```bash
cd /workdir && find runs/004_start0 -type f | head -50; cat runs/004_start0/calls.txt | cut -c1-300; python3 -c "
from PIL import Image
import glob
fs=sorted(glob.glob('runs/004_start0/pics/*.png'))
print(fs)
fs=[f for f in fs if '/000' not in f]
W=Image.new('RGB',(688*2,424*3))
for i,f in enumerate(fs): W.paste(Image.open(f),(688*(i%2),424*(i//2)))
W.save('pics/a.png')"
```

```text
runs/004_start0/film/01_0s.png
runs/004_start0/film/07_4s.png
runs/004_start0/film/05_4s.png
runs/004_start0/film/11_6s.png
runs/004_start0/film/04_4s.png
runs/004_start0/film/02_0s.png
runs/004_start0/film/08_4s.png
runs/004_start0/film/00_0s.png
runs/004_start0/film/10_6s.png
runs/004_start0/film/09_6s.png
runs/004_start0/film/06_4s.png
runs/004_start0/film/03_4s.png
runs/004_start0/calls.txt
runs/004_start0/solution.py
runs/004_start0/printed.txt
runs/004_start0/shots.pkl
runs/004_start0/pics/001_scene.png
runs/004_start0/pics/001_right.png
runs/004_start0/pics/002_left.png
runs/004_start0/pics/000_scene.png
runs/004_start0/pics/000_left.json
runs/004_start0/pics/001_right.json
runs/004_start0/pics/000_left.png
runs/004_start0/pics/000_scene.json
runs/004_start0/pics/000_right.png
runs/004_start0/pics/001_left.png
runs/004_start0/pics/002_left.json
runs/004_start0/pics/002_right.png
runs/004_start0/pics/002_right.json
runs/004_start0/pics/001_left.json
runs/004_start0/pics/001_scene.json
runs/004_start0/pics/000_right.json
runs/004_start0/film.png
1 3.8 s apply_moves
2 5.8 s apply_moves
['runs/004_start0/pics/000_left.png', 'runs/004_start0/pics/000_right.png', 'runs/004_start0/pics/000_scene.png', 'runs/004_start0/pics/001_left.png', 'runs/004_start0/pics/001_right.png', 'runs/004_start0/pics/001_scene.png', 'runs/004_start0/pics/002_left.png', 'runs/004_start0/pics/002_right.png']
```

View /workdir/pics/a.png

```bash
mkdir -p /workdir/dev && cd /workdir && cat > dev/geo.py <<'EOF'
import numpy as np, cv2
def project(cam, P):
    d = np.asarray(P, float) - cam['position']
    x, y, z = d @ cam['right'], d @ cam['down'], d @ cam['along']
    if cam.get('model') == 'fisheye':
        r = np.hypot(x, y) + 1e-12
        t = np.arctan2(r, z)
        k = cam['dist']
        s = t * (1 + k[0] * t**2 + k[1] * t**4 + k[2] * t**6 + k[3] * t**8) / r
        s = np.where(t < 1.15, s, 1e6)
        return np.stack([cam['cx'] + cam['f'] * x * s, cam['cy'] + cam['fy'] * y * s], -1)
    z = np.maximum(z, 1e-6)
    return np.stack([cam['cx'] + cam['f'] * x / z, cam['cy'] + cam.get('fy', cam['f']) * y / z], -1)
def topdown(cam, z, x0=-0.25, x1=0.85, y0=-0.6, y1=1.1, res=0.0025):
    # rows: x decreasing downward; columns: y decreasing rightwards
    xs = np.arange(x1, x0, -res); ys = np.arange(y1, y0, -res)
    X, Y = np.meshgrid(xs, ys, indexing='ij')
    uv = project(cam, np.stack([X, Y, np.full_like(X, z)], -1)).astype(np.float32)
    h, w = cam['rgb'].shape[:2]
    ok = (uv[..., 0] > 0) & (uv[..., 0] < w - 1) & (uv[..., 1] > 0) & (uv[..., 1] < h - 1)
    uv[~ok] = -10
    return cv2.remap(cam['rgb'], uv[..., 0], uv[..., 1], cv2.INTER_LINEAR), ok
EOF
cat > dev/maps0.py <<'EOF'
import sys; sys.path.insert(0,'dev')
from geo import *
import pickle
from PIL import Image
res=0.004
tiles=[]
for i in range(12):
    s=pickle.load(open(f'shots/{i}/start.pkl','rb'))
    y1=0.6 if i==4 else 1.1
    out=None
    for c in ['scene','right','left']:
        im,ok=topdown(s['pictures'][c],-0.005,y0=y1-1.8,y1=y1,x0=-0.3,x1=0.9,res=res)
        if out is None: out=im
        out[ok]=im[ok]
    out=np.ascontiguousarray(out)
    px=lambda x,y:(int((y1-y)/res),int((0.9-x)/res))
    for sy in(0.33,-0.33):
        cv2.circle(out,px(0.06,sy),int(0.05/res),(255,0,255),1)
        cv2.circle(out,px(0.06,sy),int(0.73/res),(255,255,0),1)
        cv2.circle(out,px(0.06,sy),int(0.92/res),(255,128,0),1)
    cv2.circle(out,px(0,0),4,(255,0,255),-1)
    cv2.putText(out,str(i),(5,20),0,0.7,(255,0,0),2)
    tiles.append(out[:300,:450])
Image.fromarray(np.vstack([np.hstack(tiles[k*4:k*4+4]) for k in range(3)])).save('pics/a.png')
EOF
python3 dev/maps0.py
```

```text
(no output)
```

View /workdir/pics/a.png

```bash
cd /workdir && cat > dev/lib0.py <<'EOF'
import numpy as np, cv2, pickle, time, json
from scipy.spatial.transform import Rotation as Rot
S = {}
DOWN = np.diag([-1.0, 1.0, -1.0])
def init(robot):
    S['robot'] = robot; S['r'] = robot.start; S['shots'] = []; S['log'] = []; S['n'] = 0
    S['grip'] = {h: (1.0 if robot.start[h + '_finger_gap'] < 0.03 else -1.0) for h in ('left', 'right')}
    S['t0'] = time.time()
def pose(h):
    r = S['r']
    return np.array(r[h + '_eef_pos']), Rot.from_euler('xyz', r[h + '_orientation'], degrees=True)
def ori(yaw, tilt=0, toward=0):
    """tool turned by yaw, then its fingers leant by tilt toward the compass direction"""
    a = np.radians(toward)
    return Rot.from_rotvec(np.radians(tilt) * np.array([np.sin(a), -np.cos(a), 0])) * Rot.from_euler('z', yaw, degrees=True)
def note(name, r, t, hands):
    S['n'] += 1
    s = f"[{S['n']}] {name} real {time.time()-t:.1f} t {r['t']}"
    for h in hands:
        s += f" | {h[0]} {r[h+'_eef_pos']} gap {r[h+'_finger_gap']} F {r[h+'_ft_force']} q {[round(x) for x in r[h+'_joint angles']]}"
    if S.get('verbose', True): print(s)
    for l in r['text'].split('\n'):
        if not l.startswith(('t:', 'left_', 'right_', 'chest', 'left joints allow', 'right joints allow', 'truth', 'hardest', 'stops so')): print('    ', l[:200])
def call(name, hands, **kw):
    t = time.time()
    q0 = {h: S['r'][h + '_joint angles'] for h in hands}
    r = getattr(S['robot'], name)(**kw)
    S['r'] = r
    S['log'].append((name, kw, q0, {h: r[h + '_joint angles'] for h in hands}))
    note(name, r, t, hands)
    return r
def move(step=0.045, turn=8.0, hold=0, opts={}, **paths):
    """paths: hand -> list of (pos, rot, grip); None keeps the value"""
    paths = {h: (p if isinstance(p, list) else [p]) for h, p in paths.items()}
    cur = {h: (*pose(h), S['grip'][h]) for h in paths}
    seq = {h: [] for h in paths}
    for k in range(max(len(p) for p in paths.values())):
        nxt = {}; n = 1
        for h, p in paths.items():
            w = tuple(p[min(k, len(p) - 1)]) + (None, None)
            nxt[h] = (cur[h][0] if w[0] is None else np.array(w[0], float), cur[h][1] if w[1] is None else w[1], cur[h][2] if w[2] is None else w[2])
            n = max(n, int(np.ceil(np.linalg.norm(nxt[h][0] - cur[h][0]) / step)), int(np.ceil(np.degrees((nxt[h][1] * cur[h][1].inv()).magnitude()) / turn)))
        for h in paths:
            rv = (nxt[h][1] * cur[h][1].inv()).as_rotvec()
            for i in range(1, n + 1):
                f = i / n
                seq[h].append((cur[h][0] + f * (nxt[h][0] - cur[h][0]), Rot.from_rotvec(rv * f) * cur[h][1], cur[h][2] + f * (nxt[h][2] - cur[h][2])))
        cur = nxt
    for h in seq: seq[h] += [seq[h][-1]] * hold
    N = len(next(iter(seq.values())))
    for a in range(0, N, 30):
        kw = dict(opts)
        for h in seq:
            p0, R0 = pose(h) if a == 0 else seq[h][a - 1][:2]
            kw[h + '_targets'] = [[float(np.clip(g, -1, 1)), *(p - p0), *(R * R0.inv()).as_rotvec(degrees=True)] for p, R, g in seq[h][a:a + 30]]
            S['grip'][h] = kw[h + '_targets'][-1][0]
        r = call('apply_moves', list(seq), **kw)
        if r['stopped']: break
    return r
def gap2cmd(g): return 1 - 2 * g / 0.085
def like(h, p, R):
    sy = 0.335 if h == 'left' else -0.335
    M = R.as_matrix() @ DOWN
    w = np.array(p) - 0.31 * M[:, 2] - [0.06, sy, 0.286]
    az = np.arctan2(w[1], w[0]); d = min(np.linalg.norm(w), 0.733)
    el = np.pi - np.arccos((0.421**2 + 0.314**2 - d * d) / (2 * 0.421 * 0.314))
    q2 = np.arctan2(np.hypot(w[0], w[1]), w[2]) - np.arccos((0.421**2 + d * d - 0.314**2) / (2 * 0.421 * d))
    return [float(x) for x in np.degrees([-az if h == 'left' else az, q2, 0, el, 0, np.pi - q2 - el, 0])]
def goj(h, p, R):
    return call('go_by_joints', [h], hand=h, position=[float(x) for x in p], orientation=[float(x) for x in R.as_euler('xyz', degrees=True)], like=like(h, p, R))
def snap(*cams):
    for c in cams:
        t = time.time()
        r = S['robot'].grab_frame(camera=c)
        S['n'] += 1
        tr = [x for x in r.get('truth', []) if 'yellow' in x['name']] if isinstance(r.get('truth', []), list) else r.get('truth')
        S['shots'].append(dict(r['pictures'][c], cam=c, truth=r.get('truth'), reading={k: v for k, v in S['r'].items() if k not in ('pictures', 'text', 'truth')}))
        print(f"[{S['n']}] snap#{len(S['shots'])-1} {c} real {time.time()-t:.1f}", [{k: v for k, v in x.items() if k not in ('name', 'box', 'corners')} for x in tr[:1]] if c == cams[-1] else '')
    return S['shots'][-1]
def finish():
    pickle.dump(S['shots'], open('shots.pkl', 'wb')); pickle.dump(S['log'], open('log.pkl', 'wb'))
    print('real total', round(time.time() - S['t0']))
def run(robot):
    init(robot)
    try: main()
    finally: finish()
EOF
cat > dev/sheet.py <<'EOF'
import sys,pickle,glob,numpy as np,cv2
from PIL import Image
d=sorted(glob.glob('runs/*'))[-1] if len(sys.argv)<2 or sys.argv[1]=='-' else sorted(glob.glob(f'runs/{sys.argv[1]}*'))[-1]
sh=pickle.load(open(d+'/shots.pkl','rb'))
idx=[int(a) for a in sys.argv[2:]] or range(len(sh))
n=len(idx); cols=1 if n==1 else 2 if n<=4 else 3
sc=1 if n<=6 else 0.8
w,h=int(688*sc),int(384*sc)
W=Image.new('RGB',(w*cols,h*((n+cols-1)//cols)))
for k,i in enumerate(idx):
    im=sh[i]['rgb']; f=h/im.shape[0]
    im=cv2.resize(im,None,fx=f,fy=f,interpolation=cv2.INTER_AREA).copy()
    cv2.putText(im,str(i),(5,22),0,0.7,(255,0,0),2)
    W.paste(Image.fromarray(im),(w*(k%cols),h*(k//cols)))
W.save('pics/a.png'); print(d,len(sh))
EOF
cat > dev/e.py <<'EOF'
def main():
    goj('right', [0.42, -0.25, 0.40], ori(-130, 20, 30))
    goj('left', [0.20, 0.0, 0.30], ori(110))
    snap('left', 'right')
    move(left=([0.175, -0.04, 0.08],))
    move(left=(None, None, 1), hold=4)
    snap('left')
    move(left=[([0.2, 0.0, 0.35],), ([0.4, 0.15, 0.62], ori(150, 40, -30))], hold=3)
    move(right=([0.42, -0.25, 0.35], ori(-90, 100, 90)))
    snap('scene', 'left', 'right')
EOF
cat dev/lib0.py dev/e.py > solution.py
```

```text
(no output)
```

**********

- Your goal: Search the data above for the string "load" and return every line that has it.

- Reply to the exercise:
    s=pickle.load(open(f'shots/{i}/start.pkl','rb'))
sh=pickle.load(open(d+'/shots.pkl','rb'))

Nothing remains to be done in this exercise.